I really have no clear reason in SPX (by itself) to favor a near-term bearish outcome... but I'm somewhat inclined to do so anyway.

In conclusion, if bears want to try to get back in the game, NDX has reached an inflection point and the potential of a straightforward pattern.  BKX is finally close to validating a predication made five months ago, and even if it holds here, it's declined enough to mean good news for bears who've been attacking the financials on that standing recommendation. 

SPX is still a bit cryptic. The near-term pattern there can be counted as a complete ABC rally from 2446 to 2469, but leaves just enough room for doubt that I can't rule out the possibility for it to decline slightly, then rally again toward the upper black trend line, before reversing again and heading toward the lower trend line (if it ever does head to the lower trend line, of course).

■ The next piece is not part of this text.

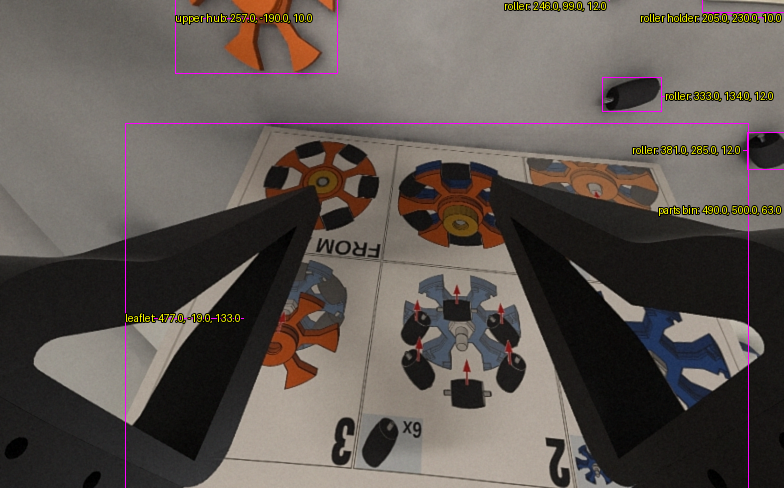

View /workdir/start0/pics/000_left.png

Despite the tight calls, I'm still inclined to give the overall nod to bears at the moment, and suspect we'll break 2446 before we see the market above 2480 again ("before" as in "I'd sell my right leg before I'd smile at Bernanke!"  Not "before" as in "this, then this other thing immediately follows."  This verbiage has caused confusion before, so I'm hoping to head that off.).  Trade safe.